Judgment affirmed, and cause remanded

Robt. Powell, for appellant.

While insisting upon all of the grounds assigned under the demurrer, as associate counsel will discuss the other grounds, we shall confine ourselves in this brief to but one of the causes of demurrer, to-wit: That this cause was prematurely brought.

The court will see from the reading of the bill that the amount guaranteed under the law has not yet been ascertained since the bill alleges that suits are now pending to determine this amount.

The court will further see from a reading of the bill that the assets of the defunct bank have not yet been administered and that it will be impossible to ascertain the exact amount of the solvent assets unless this is done. It is true that the bill makes an estimate of what will probably be realized but that is simply a guess on the part of the appellee.
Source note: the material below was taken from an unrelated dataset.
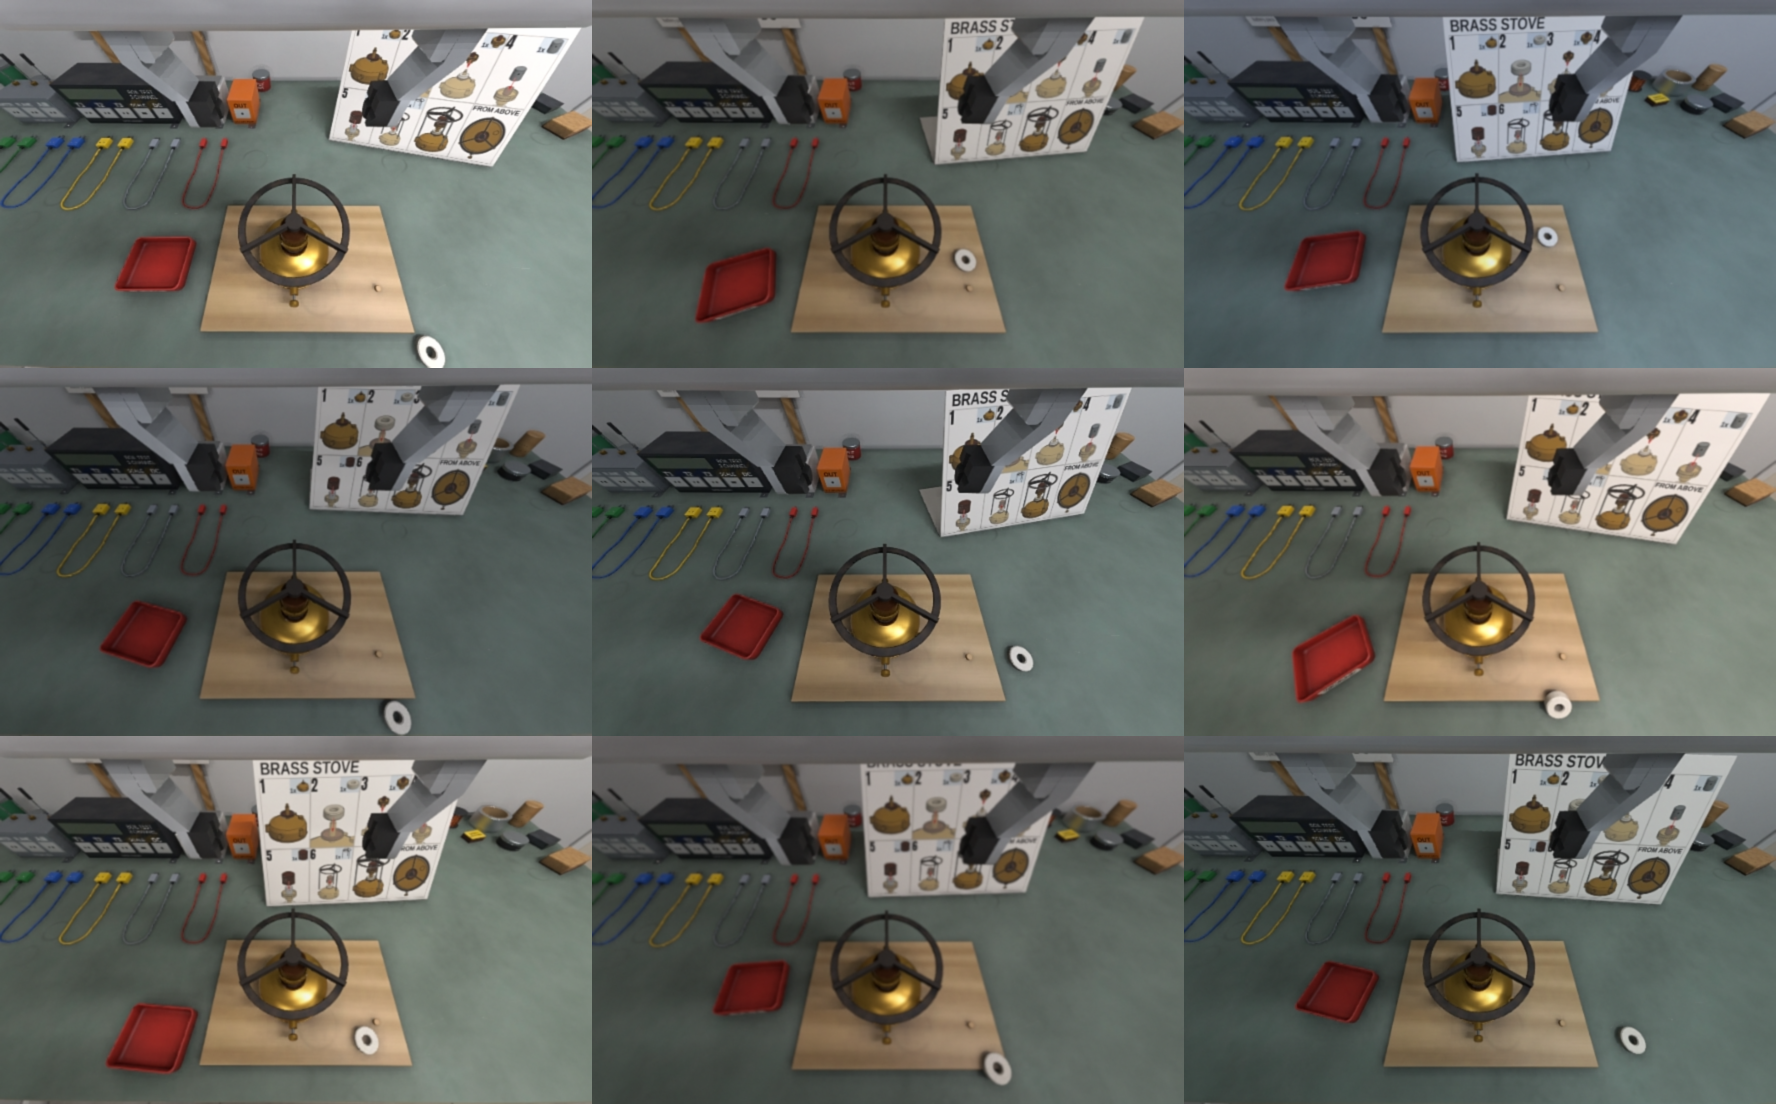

So we start out with the proposition that neither the guaranteed debts are yet known nor are the solvent assets of the bank yet ascertained. Section 59, Laws 1914, under which this suit is brought is as follows: Section 59, Liability of Stockholders. The stockholders of every bank shall be individually liable, actually and ratably and not for one another, for the benefit of the depositors in said bank to the amount of their stock at the par value thereof in addition to the said stock, etc.

The court will see readily from an inspection of this law that the stockholders were only guarantors and secondarily liable for the debts of the defunct bank. The act says that the stockholders should be ratably liable, which can only mean that they should be compelled to contribute in proportion as the amount of their stock bears to the debt remaining after the assets of the bank have been exhausted. Is it not a self-evident proposition then, that the ratable portion of a stockholder cannot be ascertained unless the amount of the debts are known and the assets with which to pay them has been ascertained; unless this is done, any suit brought against the stockholders under this act is prematurely brought.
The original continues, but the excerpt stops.